Jorge Montejo
15 de agosto de 2026
Mixquiahuala, Hgo.— José Antonio Rojo García de Alba sostuvo esta semana una nueva ronda de encuentros ciudadanos en distintos puntos de Hidalgo, en los que el agua, el precio de los productos del campo, la seguridad, la salud y el ordenamiento del crecimiento conurbado ocuparon el centro de la conversación. El político hidalguense mantiene el método que se ha convertido en su sello: recorrer el territorio, sentarse a escuchar y hacerlo sin preguntar filiación partidista.
El encuentro de Mixquiahuala se realizó en un espacio de trabajo del propio municipio, con productores, vecinos y liderazgos locales sentados en una misma mesa. En su mensaje público sobre la reunión, Rojo la describió como un diálogo sobre la problemática y las posibles soluciones de una región productiva, y agradeció a los organizadores y a la familia Escamilla por recibirlo. Los temas que enumeró —el uso y cuidado del agua, el campo y el precio de sus productos, la seguridad, la salud y la planeación del desarrollo regional para ordenar el fenómeno de la conurbación— coinciden con la agenda estructural de una zona donde el riego, la producción agrícola y el crecimiento urbano acelerado conviven sin un esquema de planeación intermunicipal consolidado.
Ese mismo día la agenda continuó en Cañada Chica, Ixmiquilpan, en un ámbito distinto: la celebración del cumpleaños de Juan Ortiz Simón, a quien Rojo identificó como amigo y compañero de la 59 Legislatura del estado de Hidalgo. En ese encuentro saludó también a Laura Sánchez Young, a quien refirió igualmente como compañera, además de a familiares y amigos del festejado.
La semana cerró con su participación en una plática sobre políticas públicas, la participación de las mujeres en la vida política y el desarrollo de Hidalgo, un espacio en el que agradeció públicamente la invitación. Se trata de una misma lógica: espacios pequeños, agenda temática, interlocutores de origen político diverso.
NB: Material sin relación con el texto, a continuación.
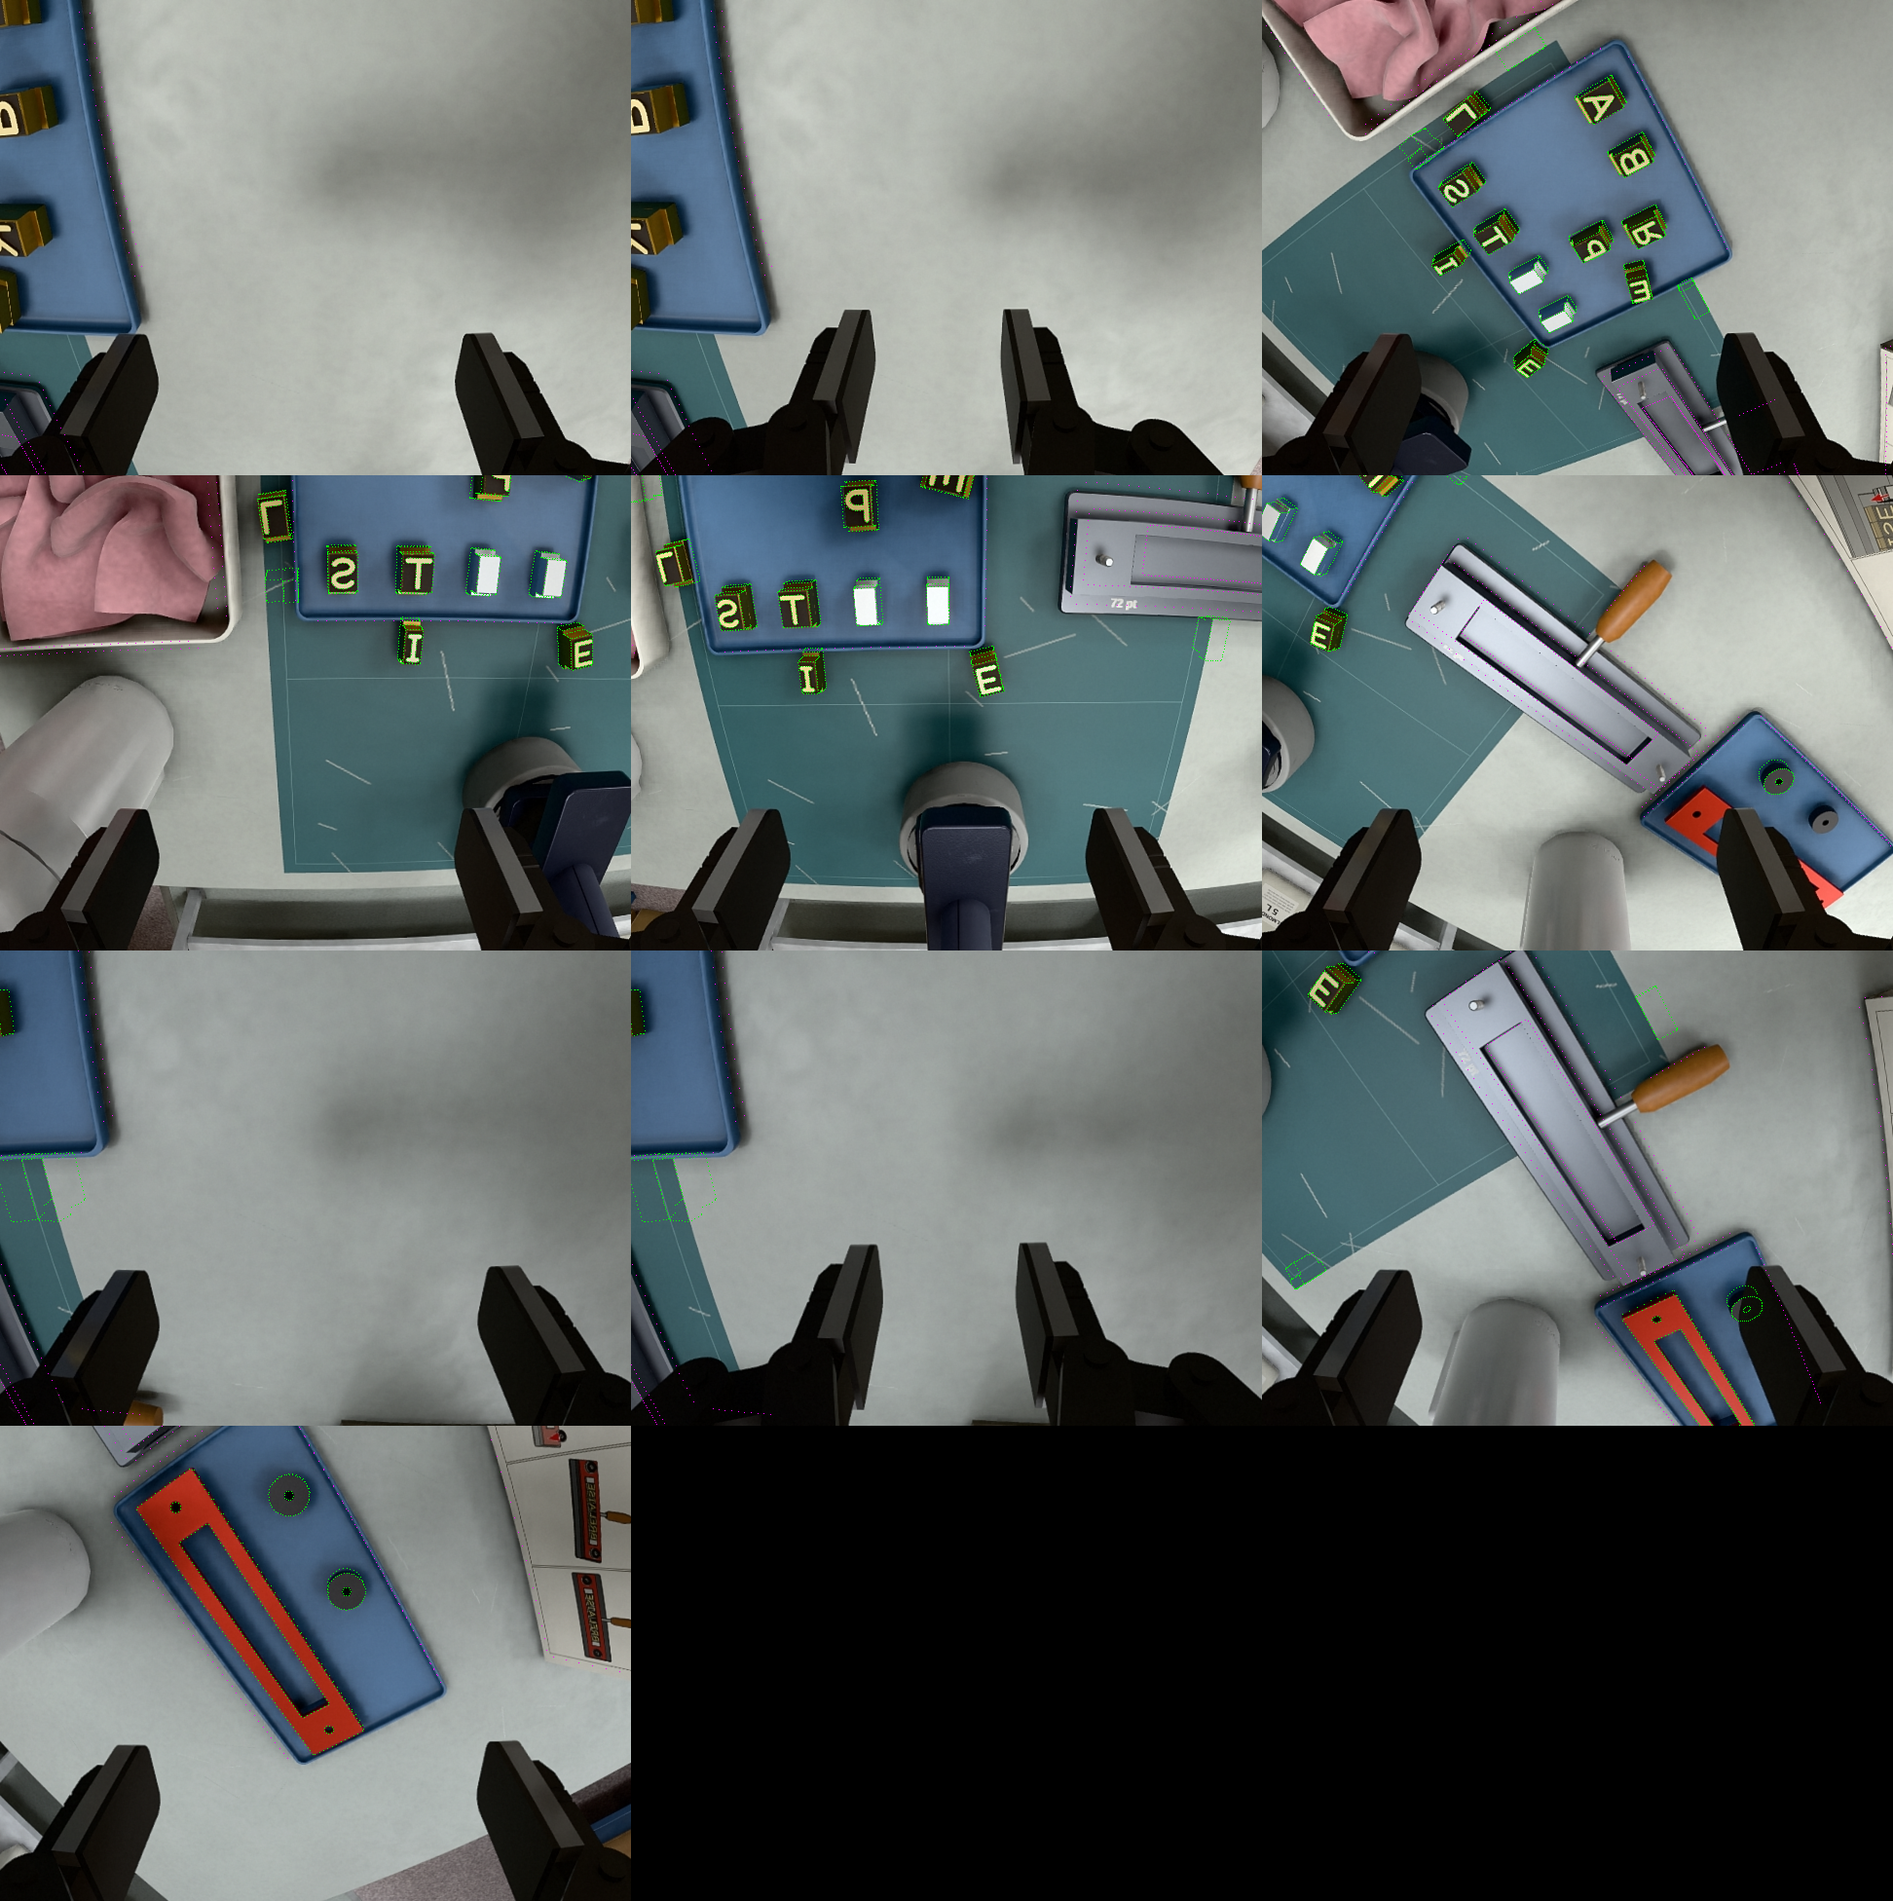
El hilo que une todos los encuentros es el planteamiento que Rojo ha sostenido desde hace meses y que ha reiterado en distintos municipios: la construcción de un frente amplio, de vocación progresista, en el que quepan todos los colores y cuyo único eje común sea el progreso de Hidalgo. La fórmula supone que las coincidencias en agua, campo, seguridad, salud y ordenamiento territorial pesen más que las diferencias ideológicas de quienes se sientan a la mesa. Es, en los hechos, una apuesta por el diálogo como método antes que por la estructura partidista como plataforma.
Rojo opera hoy fuera de cualquier estructura de partido. En entrevista ente este medio de comunicación, anunció que ponía una pausa a su militancia en el Partido Revolucionario Institucional, y desde entonces se ha movido por la vía ciudadana, en encuentros convocados por vecinos, productores y liderazgos locales, sin templete ni logotipo. Esa condición explica el formato de sus recorridos tanto como su alcance: sin aparato, la única forma de sumar es tocando puertas.
Lo que sigue es una prueba de aritmética política. Las conversaciones de sala y las mesas de trabajo en municipios como Mixquiahuala o Ixmiquilpan pueden convertirse en una estructura que privilegia los problemas antes que las siglas.